Aku senyum-senyum aja mendengarnya.
"Sebenarnya ada solusi ekstrim yang terpikir sama Kakak nih. Tapi yaa gitu deh, kayaknya nggak mungkin juga."
"Apa tuh Kak? Bilang ajalah dulu, nanti aku pertimbangin." desakku.
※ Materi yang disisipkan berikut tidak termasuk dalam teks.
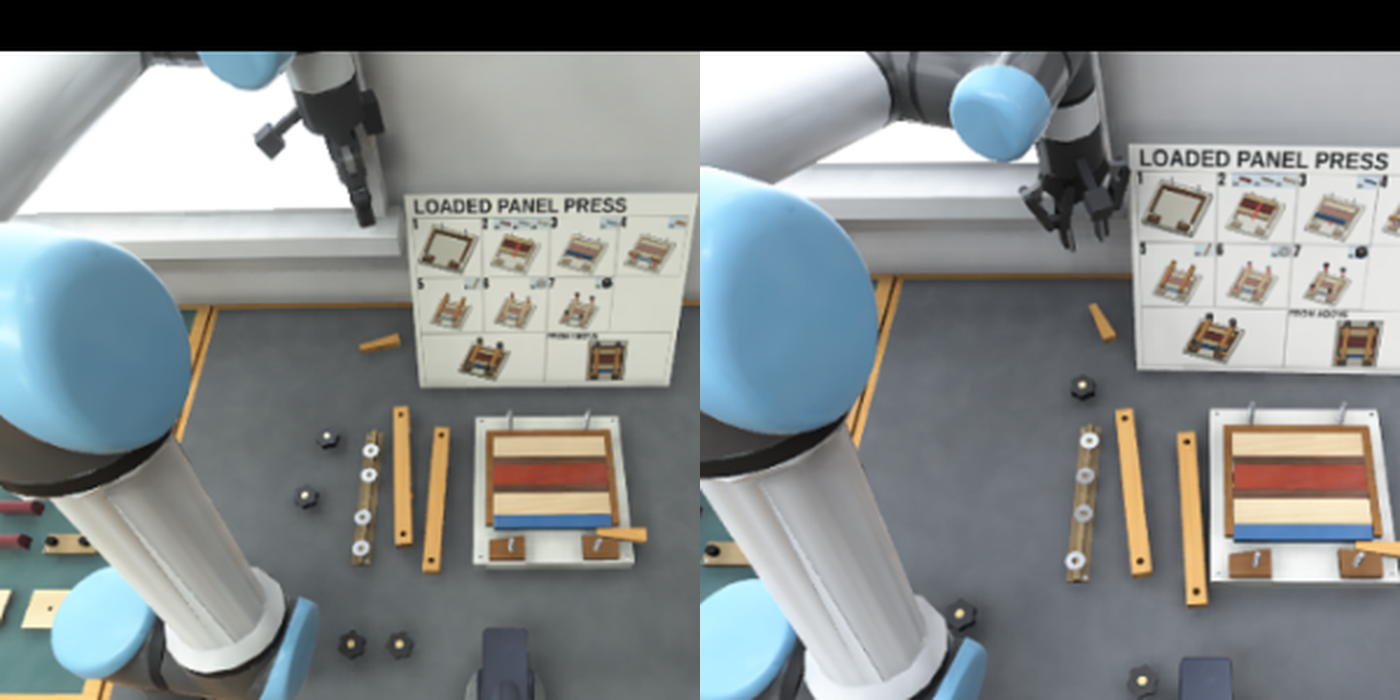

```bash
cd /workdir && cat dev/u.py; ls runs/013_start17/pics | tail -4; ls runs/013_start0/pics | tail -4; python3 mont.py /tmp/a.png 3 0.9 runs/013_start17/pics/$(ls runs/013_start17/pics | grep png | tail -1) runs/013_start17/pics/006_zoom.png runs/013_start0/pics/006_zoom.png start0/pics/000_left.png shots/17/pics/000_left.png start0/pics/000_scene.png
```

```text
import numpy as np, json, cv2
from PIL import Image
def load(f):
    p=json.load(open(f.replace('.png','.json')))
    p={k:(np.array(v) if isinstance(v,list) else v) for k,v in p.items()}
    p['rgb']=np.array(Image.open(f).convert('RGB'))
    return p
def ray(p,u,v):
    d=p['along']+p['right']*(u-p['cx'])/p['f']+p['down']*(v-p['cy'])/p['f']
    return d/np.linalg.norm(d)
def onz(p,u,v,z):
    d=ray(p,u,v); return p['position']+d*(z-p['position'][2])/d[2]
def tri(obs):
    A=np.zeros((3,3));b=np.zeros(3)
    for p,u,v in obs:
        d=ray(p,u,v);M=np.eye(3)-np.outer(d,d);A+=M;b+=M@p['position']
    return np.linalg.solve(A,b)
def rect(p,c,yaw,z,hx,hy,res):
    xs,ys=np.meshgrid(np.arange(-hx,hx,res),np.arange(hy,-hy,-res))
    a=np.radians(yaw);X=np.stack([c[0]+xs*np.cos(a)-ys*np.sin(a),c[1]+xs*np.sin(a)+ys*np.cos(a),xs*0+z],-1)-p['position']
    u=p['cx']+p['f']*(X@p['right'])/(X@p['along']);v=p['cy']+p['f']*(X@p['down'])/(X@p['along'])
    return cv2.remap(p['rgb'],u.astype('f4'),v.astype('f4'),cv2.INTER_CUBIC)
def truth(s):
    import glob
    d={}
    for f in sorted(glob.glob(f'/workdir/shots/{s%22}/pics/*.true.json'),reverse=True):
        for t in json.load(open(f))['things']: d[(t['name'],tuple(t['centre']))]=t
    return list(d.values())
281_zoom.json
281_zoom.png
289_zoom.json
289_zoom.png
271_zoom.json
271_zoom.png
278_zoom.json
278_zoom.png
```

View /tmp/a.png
"Ehmm... Solusinya kalian Nikah aja. Kalau kalian nikah, pasti nggak akan putus. Nggak ada cerita utang budi. Dan kamu minjam uang dia nggak akan beban juga. Toh uang istri sendiri. Tapi kayaknya nggak mungkin yaa. Masa mau nikah muda banget."
"Itulah... ada-ada aja Kak Maya nih. Masa iya nikah muda banget gini. Lagian, kalaupun aku mau, Melannya juga nggak akan mau. Dia aja masih manja gitu kok. Belum lagi Mamak, belum lagi Bapak sama Mamaknya dia. Duuhh serem Kak ngebayanginnya."
"He hee.. iya juga sih.. Yaudah kita pikirin solusi lainnya." Katanya.
"Hu uuh" anggukku setuju.
Lama aku bercerita dengan Kak Maya sampai nggak berasa udah Azan Ashar. Artinya sudah 2 jam kami bercerita.
Sejujurnya aku merasa agak aneh cuma berdua dengan Kak Maya di dalam ruangan tertutup gitu. Apalagi duduk kami berdekatan. Kadang waktu dia berkicau di depanku membuatku bisa mencium bau mulutnya.
Tapi yaa, karena sepertinya Kak Maya biasa saja. Nggak ada yang aneh. Aku juga jadinya biasa aja.